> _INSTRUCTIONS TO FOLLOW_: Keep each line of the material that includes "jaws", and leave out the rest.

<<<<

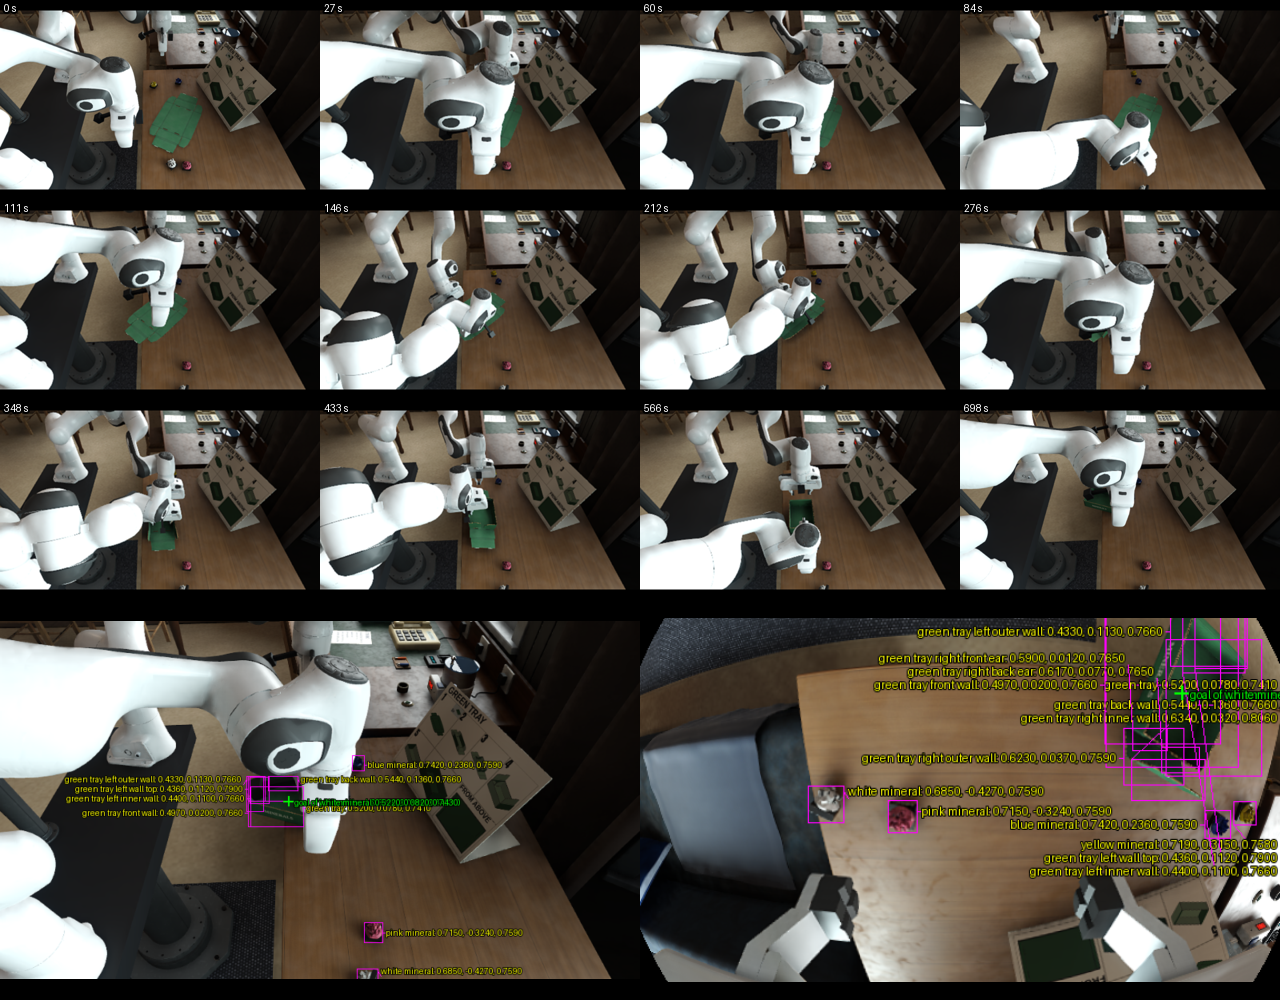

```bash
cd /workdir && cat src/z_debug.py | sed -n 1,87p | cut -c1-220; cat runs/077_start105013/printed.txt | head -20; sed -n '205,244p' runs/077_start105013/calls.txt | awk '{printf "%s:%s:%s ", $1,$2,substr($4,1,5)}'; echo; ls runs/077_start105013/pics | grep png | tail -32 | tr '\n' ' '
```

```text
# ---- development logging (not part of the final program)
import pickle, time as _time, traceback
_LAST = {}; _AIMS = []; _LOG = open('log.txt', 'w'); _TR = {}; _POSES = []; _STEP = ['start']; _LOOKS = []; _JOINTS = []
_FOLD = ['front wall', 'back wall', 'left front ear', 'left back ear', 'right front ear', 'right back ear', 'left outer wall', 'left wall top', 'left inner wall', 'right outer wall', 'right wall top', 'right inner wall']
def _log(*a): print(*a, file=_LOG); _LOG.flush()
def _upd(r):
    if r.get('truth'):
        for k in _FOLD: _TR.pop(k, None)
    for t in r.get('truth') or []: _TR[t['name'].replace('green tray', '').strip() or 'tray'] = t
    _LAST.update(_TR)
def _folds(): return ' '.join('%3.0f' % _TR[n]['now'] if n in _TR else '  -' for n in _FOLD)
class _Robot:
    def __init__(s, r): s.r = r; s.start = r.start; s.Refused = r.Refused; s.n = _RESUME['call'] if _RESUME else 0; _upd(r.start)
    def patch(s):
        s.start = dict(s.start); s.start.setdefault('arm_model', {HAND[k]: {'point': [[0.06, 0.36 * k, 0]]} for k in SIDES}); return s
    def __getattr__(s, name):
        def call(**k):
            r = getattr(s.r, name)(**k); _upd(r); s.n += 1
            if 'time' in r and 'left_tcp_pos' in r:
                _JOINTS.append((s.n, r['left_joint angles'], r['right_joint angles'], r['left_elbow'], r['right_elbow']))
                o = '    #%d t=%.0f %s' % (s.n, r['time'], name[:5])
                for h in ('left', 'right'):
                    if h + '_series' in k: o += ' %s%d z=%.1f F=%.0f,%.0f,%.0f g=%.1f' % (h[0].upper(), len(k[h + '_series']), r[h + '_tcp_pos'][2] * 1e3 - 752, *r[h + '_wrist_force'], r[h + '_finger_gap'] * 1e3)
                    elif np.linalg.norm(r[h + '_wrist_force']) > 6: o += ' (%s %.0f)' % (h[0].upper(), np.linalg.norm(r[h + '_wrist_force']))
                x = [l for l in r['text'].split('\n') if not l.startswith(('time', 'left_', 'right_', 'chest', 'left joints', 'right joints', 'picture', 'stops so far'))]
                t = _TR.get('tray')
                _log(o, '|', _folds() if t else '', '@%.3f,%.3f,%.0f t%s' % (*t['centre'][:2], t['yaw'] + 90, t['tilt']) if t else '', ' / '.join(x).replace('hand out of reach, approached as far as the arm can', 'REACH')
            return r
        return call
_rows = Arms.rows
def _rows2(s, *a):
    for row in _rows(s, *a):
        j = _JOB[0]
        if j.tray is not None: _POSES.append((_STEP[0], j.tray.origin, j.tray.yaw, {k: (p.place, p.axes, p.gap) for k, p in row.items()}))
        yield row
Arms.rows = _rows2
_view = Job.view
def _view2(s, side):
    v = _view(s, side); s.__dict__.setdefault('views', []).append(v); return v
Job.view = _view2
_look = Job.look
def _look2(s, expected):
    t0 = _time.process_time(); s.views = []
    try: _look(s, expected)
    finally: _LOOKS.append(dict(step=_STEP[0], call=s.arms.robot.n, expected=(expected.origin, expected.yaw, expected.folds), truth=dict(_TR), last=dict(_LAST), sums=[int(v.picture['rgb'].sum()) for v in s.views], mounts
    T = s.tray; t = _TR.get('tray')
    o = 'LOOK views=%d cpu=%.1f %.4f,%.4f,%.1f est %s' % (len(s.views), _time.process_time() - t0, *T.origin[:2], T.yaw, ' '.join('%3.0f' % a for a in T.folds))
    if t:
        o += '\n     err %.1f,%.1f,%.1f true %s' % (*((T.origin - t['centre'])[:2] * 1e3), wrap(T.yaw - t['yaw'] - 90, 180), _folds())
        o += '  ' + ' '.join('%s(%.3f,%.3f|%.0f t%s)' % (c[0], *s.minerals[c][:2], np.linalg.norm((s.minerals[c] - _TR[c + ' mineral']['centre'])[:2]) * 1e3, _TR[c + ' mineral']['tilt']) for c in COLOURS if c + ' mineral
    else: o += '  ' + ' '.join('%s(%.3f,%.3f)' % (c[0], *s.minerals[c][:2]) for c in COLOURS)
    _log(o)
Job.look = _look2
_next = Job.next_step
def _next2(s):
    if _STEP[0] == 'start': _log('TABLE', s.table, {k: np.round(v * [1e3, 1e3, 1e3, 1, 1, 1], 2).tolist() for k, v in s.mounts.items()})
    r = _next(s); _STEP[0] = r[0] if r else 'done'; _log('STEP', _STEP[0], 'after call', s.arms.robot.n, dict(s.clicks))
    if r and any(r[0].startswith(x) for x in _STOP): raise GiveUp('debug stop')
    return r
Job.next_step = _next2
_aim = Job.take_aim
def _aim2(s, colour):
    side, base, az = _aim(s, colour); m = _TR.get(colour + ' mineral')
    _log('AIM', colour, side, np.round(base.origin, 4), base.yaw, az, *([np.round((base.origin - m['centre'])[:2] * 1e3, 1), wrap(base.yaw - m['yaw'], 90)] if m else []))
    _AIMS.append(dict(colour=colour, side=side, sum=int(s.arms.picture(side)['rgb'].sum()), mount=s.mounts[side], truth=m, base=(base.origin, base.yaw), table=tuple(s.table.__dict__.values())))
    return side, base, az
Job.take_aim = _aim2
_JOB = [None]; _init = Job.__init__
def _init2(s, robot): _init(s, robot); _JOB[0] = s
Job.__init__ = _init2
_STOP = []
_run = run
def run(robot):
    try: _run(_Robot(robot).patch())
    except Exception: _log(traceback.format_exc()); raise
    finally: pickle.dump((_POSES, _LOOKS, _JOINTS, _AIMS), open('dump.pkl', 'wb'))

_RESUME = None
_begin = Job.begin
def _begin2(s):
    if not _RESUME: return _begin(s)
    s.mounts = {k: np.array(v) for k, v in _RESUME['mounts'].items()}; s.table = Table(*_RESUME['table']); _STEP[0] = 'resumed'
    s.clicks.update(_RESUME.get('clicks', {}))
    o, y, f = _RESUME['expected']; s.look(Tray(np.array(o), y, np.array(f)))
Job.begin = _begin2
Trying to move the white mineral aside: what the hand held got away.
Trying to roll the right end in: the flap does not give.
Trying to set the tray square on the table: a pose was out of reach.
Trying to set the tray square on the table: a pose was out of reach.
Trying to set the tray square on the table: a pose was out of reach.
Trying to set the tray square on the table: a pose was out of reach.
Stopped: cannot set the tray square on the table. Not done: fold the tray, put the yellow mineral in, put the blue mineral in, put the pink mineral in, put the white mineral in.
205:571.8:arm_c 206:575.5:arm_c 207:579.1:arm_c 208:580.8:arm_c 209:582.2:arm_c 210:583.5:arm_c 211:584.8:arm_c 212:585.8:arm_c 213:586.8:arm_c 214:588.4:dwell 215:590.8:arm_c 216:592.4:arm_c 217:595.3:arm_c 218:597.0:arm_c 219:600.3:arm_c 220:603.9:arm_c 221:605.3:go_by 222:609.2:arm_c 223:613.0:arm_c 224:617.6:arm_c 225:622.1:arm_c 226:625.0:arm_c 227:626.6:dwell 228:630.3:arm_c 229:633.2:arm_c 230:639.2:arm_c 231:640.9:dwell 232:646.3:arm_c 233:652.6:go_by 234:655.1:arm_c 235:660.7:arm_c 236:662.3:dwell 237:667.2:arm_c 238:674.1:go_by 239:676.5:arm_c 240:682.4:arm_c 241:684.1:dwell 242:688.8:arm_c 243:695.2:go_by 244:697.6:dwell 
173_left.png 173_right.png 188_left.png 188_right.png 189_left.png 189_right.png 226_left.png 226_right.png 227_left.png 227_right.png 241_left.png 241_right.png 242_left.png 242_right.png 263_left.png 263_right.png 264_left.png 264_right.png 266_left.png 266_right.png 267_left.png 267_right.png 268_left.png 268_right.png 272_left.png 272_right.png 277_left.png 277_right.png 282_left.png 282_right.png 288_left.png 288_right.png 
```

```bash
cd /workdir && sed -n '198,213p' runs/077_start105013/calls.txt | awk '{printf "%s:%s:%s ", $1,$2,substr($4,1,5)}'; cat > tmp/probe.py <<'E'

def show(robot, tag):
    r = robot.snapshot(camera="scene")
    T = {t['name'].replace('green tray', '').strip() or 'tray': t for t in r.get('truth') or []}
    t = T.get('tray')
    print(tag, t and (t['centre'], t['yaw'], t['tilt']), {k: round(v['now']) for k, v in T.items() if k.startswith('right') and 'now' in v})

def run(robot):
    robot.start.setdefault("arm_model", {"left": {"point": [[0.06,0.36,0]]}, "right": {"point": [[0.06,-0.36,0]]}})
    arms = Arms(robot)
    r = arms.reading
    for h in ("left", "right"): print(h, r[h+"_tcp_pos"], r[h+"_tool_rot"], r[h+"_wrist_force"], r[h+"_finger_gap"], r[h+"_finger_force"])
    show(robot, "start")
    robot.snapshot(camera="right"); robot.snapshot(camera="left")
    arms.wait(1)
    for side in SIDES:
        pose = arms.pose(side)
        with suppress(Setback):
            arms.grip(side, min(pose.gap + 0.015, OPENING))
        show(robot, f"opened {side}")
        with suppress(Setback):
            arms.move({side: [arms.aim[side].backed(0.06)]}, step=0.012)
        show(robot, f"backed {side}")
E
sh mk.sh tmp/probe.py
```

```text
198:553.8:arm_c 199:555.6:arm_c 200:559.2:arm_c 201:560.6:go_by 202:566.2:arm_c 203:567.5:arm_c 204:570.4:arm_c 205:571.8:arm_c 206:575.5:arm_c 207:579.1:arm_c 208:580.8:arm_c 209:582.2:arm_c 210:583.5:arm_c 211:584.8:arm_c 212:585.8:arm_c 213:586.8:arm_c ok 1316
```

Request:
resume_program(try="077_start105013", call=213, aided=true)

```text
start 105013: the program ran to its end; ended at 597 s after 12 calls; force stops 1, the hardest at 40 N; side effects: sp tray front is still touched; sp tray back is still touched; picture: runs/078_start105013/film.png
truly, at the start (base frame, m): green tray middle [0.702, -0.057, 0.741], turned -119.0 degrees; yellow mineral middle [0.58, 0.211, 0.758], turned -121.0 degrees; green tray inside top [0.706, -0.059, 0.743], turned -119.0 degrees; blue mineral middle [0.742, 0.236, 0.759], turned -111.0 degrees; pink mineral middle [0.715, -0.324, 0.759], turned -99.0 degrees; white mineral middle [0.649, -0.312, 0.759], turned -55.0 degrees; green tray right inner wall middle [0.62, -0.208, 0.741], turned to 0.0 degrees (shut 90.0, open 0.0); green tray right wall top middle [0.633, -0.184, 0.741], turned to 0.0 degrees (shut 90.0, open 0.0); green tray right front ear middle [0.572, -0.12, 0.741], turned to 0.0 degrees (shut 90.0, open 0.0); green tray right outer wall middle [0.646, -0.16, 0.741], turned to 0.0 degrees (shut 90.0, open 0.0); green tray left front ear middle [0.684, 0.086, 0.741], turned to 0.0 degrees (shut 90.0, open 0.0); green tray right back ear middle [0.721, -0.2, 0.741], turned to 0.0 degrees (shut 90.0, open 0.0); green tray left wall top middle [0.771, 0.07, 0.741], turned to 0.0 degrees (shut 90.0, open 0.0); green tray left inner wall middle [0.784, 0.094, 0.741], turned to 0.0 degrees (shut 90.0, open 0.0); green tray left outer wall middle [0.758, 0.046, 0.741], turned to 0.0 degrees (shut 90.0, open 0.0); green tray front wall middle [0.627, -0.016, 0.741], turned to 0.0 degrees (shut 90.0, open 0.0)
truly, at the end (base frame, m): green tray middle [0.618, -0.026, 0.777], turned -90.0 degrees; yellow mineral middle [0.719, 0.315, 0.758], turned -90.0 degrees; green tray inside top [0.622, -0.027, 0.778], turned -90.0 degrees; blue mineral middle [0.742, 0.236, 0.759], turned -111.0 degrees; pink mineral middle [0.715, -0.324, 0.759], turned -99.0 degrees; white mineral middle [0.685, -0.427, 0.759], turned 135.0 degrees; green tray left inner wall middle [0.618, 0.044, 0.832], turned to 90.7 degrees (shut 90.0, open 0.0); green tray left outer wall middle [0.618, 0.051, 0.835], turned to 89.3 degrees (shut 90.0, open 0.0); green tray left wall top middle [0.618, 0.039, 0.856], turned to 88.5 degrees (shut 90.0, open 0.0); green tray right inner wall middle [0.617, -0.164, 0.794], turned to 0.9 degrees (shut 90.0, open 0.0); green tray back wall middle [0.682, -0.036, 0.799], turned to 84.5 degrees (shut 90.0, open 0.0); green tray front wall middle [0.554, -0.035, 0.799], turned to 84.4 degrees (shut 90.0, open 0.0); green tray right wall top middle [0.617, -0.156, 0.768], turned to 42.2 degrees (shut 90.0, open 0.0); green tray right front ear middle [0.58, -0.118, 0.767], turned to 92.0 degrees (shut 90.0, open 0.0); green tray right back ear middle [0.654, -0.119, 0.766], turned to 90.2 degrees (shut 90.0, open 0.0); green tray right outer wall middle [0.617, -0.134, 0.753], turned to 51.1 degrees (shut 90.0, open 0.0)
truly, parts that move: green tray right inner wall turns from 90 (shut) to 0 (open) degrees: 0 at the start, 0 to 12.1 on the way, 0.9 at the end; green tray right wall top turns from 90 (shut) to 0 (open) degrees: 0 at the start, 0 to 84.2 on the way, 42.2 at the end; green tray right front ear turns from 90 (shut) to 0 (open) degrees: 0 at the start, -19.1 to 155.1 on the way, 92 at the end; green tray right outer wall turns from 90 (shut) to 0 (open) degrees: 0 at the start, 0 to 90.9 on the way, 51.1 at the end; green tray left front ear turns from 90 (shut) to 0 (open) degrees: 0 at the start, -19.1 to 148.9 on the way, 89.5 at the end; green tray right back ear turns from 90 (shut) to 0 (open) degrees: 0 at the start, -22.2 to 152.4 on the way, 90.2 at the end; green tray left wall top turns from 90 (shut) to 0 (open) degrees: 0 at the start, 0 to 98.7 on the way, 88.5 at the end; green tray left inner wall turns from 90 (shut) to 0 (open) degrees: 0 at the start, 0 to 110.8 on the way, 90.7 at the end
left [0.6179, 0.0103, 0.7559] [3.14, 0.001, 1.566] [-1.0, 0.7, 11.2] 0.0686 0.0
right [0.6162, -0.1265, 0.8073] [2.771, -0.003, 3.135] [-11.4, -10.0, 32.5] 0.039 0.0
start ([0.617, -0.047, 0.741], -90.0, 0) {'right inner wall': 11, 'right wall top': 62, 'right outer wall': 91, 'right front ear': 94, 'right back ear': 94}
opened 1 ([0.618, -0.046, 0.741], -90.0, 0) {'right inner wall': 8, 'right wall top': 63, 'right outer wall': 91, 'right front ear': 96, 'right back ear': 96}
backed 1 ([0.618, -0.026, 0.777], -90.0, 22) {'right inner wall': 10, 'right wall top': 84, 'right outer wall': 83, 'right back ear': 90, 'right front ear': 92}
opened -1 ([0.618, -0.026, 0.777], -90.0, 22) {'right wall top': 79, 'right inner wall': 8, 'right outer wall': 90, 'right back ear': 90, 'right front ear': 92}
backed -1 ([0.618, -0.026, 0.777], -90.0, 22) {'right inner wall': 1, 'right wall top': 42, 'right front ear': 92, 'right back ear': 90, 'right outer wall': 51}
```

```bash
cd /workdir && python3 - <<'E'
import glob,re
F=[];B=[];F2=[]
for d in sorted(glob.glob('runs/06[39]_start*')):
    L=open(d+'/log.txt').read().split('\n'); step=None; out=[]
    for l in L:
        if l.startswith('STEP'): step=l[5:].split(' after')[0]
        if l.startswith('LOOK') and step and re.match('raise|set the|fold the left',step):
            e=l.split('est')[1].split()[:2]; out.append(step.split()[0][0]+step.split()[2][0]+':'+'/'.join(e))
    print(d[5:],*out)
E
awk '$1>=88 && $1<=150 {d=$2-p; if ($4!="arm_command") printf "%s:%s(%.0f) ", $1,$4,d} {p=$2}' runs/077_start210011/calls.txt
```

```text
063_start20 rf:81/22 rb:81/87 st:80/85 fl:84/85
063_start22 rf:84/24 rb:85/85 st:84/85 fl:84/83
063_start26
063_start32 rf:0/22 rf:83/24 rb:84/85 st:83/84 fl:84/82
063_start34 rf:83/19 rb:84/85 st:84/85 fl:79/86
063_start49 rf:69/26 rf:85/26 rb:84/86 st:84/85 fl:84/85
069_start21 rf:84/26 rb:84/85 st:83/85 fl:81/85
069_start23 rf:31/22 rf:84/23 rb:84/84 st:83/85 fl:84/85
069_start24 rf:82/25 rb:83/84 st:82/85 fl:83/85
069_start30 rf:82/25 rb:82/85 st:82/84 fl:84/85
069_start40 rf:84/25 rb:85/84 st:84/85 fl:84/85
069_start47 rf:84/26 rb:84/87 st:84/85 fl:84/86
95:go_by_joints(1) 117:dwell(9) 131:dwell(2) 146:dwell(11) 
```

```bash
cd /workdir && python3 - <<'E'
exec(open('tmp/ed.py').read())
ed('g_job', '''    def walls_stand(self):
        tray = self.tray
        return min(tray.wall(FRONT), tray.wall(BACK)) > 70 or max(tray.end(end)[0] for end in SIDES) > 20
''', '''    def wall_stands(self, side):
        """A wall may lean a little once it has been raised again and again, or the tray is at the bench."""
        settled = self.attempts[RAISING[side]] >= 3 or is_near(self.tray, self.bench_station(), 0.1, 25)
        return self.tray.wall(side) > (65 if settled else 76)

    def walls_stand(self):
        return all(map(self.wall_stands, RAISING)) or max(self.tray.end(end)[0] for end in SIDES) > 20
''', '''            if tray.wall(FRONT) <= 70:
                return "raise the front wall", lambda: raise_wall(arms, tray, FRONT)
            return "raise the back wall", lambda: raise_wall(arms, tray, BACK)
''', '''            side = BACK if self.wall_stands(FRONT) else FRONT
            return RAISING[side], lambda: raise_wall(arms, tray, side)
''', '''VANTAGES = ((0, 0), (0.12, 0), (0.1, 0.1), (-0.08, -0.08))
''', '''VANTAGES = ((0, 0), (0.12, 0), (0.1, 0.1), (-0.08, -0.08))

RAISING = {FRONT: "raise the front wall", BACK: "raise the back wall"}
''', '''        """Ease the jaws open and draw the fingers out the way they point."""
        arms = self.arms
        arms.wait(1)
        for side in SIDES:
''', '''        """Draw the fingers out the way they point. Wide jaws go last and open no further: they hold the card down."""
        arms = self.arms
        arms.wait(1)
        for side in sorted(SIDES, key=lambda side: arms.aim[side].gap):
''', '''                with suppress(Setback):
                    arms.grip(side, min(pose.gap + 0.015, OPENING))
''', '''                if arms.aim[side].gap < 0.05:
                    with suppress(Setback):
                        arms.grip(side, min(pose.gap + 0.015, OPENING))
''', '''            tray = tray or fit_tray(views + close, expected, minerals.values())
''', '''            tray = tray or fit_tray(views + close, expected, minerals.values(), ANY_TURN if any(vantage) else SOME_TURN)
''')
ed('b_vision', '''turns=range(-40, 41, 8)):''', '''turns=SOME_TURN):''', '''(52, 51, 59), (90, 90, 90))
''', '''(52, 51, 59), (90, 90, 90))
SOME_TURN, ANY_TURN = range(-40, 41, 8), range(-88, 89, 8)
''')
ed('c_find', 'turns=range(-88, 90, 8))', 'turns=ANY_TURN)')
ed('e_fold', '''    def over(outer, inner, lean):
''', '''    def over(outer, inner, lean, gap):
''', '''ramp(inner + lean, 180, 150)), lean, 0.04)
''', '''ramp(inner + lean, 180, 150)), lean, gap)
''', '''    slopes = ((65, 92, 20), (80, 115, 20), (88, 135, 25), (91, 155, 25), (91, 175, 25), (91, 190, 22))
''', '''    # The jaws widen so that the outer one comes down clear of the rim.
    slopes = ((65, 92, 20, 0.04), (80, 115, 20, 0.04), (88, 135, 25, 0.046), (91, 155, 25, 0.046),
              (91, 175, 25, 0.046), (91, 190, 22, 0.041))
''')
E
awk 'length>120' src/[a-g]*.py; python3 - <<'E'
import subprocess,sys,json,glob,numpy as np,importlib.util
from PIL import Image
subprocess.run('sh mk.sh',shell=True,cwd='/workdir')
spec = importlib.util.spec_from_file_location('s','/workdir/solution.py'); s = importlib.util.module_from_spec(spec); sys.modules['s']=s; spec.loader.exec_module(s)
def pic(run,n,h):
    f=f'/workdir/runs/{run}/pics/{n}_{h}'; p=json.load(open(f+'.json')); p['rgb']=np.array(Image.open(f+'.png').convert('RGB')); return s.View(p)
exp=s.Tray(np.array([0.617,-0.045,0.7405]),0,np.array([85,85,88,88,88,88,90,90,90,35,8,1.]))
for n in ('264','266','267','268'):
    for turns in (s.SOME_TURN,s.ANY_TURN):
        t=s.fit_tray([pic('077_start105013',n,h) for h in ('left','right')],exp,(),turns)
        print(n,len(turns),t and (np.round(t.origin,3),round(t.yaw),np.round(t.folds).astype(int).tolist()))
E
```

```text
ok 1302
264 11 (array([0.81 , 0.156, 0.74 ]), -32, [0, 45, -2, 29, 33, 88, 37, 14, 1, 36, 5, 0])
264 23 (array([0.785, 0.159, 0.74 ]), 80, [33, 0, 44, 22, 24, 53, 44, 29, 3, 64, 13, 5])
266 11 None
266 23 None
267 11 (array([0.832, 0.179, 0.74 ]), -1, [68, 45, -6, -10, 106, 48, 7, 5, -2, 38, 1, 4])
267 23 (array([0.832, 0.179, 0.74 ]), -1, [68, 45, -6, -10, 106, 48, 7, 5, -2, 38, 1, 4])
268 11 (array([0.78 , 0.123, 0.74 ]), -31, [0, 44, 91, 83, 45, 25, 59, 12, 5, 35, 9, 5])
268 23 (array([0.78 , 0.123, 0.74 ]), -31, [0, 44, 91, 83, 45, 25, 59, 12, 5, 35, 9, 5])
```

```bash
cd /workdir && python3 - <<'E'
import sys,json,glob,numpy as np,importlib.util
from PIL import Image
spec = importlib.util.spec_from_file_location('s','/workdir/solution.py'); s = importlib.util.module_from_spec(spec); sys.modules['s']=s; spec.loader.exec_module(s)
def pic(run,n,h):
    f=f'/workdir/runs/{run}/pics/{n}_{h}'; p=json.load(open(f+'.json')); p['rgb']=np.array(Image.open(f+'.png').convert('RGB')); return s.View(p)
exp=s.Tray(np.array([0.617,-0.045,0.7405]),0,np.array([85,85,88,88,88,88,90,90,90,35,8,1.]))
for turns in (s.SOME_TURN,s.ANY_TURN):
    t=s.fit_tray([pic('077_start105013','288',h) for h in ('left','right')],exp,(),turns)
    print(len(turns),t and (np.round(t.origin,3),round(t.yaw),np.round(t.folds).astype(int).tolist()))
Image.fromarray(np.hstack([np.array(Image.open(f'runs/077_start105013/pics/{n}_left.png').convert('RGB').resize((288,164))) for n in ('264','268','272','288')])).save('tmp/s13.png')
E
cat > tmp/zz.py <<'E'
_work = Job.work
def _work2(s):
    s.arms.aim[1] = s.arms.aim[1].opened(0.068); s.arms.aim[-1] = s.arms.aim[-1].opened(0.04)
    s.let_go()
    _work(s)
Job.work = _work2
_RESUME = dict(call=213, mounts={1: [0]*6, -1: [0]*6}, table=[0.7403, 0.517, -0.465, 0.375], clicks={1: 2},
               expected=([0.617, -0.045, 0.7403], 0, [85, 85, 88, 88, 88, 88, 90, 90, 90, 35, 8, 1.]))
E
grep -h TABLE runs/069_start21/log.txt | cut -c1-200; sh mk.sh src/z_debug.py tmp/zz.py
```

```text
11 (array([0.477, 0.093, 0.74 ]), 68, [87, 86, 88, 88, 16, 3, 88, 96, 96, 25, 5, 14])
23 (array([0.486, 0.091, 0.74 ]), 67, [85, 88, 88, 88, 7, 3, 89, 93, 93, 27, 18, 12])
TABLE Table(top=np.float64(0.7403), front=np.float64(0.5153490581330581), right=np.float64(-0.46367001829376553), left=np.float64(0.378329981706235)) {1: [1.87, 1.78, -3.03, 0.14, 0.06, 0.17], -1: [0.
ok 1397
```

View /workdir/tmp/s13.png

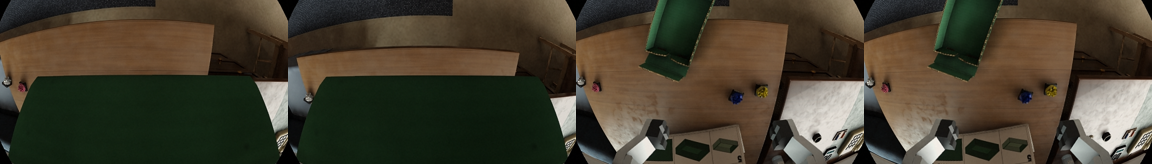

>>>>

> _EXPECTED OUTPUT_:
''', '''        """Ease the jaws open and draw the fingers out the way they point."""
''', '''        """Draw the fingers out the way they point. Wide jaws go last and open no further: they hold the card down."""
''', '''    # The jaws widen so that the outer one comes down clear of the rim.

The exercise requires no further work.